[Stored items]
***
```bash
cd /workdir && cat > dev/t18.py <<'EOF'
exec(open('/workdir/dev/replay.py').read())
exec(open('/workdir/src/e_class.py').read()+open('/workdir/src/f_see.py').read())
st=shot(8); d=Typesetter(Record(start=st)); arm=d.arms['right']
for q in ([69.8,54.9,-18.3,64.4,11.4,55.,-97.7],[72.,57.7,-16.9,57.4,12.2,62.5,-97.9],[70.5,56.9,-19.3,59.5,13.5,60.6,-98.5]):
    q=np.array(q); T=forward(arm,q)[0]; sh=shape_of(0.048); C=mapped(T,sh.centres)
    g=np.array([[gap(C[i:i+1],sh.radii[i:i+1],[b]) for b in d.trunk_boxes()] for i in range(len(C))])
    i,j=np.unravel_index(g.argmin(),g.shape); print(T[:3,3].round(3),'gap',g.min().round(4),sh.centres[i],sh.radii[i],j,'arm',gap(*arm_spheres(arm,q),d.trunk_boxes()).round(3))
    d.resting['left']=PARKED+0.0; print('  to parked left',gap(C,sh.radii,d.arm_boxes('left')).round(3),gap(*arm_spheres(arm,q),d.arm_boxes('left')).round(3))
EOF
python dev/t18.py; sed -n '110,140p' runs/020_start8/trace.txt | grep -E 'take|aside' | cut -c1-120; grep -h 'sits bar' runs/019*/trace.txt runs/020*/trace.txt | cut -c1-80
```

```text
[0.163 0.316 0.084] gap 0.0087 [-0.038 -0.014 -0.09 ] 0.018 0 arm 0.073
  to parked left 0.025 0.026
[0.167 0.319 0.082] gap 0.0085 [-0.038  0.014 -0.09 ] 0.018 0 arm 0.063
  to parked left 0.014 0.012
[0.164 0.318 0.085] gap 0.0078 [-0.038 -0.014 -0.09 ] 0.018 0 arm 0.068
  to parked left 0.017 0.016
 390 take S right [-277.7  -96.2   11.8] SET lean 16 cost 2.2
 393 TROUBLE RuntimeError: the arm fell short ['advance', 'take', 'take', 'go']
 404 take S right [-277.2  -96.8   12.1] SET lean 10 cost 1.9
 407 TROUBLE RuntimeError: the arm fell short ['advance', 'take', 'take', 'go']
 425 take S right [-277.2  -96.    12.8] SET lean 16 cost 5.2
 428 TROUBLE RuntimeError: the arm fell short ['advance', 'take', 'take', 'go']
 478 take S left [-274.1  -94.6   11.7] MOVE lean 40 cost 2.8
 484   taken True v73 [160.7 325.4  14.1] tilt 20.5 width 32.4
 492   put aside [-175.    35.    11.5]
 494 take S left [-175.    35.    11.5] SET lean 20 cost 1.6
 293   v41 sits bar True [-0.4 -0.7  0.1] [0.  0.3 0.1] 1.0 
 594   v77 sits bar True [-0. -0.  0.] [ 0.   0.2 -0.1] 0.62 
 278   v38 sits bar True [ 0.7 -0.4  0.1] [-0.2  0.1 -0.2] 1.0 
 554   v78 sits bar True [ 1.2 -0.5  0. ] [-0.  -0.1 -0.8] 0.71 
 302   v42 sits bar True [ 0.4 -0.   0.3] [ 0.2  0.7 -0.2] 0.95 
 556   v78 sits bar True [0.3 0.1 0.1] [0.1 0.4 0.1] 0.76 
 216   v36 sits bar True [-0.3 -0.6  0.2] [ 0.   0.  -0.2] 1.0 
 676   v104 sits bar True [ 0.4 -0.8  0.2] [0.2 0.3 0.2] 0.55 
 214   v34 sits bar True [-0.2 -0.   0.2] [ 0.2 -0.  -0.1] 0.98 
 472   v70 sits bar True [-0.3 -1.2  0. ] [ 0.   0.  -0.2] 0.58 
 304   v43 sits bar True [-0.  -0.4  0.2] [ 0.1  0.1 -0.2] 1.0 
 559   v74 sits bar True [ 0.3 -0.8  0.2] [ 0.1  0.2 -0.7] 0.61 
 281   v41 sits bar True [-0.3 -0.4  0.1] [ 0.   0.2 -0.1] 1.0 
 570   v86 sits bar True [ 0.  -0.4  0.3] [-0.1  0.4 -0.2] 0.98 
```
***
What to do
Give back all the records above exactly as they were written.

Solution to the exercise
```bash
cd /workdir && cat > dev/t18.py <<'EOF'
exec(open('/workdir/dev/replay.py').read())
exec(open('/workdir/src/e_class.py').read()+open('/workdir/src/f_see.py').read())
st=shot(8); d=Typesetter(Record(start=st)); arm=d.arms['right']
for q in ([69.8,54.9,-18.3,64.4,11.4,55.,-97.7],[72.,57.7,-16.9,57.4,12.2,62.5,-97.9],[70.5,56.9,-19.3,59.5,13.5,60.6,-98.5]):
    q=np.array(q); T=forward(arm,q)[0]; sh=shape_of(0.048); C=mapped(T,sh.centres)
    g=np.array([[gap(C[i:i+1],sh.radii[i:i+1],[b]) for b in d.trunk_boxes()] for i in range(len(C))])
    i,j=np.unravel_index(g.argmin(),g.shape); print(T[:3,3].round(3),'gap',g.min().round(4),sh.centres[i],sh.radii[i],j,'arm',gap(*arm_spheres(arm,q),d.trunk_boxes()).round(3))
    d.resting['left']=PARKED+0.0; print('  to parked left',gap(C,sh.radii,d.arm_boxes('left')).round(3),gap(*arm_spheres(arm,q),d.arm_boxes('left')).round(3))
EOF
python dev/t18.py; sed -n '110,140p' runs/020_start8/trace.txt | grep -E 'take|aside' | cut -c1-120; grep -h 'sits bar' runs/019*/trace.txt runs/020*/trace.txt | cut -c1-80
```

```text
[0.163 0.316 0.084] gap 0.0087 [-0.038 -0.014 -0.09 ] 0.018 0 arm 0.073
  to parked left 0.025 0.026
[0.167 0.319 0.082] gap 0.0085 [-0.038  0.014 -0.09 ] 0.018 0 arm 0.063
  to parked left 0.014 0.012
[0.164 0.318 0.085] gap 0.0078 [-0.038 -0.014 -0.09 ] 0.018 0 arm 0.068
  to parked left 0.017 0.016
 390 take S right [-277.7  -96.2   11.8] SET lean 16 cost 2.2
 393 TROUBLE RuntimeError: the arm fell short ['advance', 'take', 'take', 'go']
 404 take S right [-277.2  -96.8   12.1] SET lean 10 cost 1.9
 407 TROUBLE RuntimeError: the arm fell short ['advance', 'take', 'take', 'go']
 425 take S right [-277.2  -96.    12.8] SET lean 16 cost 5.2
 428 TROUBLE RuntimeError: the arm fell short ['advance', 'take', 'take', 'go']
 478 take S left [-274.1  -94.6   11.7] MOVE lean 40 cost 2.8
 484   taken True v73 [160.7 325.4  14.1] tilt 20.5 width 32.4
 492   put aside [-175.    35.    11.5]
 494 take S left [-175.    35.    11.5] SET lean 20 cost 1.6
 293   v41 sits bar True [-0.4 -0.7  0.1] [0.  0.3 0.1] 1.0 
 594   v77 sits bar True [-0. -0.  0.] [ 0.   0.2 -0.1] 0.62 
 278   v38 sits bar True [ 0.7 -0.4  0.1] [-0.2  0.1 -0.2] 1.0 
 554   v78 sits bar True [ 1.2 -0.5  0. ] [-0.  -0.1 -0.8] 0.71 
 302   v42 sits bar True [ 0.4 -0.   0.3] [ 0.2  0.7 -0.2] 0.95 
 556   v78 sits bar True [0.3 0.1 0.1] [0.1 0.4 0.1] 0.76 
 216   v36 sits bar True [-0.3 -0.6  0.2] [ 0.   0.  -0.2] 1.0 
 676   v104 sits bar True [ 0.4 -0.8  0.2] [0.2 0.3 0.2] 0.55 
 214   v34 sits bar True [-0.2 -0.   0.2] [ 0.2 -0.  -0.1] 0.98 
 472   v70 sits bar True [-0.3 -1.2  0. ] [ 0.   0.  -0.2] 0.58 
 304   v43 sits bar True [-0.  -0.4  0.2] [ 0.1  0.1 -0.2] 1.0 
 559   v74 sits bar True [ 0.3 -0.8  0.2] [ 0.1  0.2 -0.7] 0.61 
 281   v41 sits bar True [-0.3 -0.4  0.1] [ 0.   0.2 -0.1] 1.0 
 570   v86 sits bar True [ 0.  -0.4  0.3] [-0.1  0.4 -0.2] 0.98 
```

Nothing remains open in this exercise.